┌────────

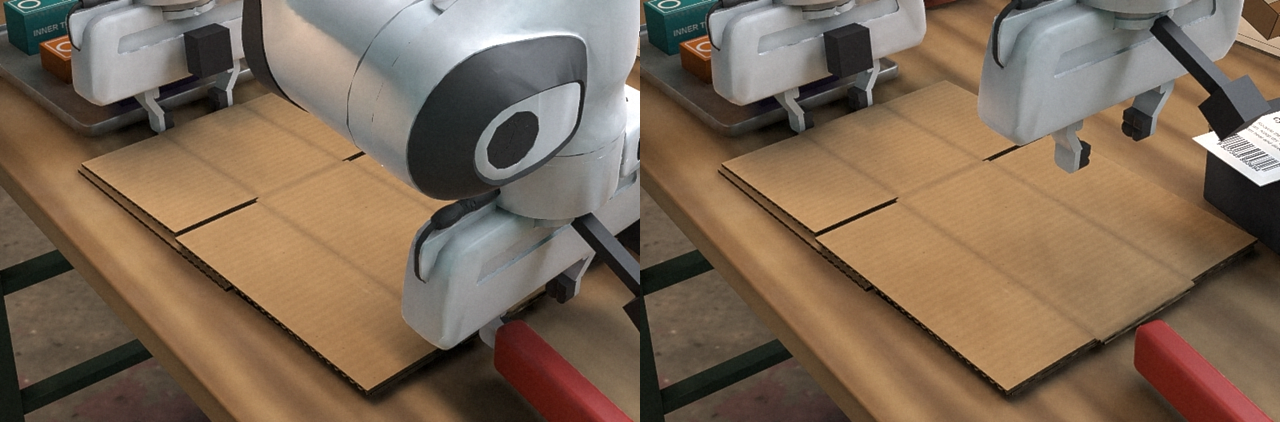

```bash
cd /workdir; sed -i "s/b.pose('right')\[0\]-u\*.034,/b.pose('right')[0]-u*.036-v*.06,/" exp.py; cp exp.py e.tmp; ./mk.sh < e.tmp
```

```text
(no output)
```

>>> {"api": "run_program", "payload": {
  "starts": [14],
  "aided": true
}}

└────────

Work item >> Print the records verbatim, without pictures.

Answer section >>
```bash
cd /workdir; sed -i "s/b.pose('right')\[0\]-u\*.034,/b.pose('right')[0]-u*.036-v*.06,/" exp.py; cp exp.py e.tmp; ./mk.sh < e.tmp
```

```text
(no output)
```

>>> {"api": "run_program", "payload": {
  "starts": [14],
  "aided": true
}}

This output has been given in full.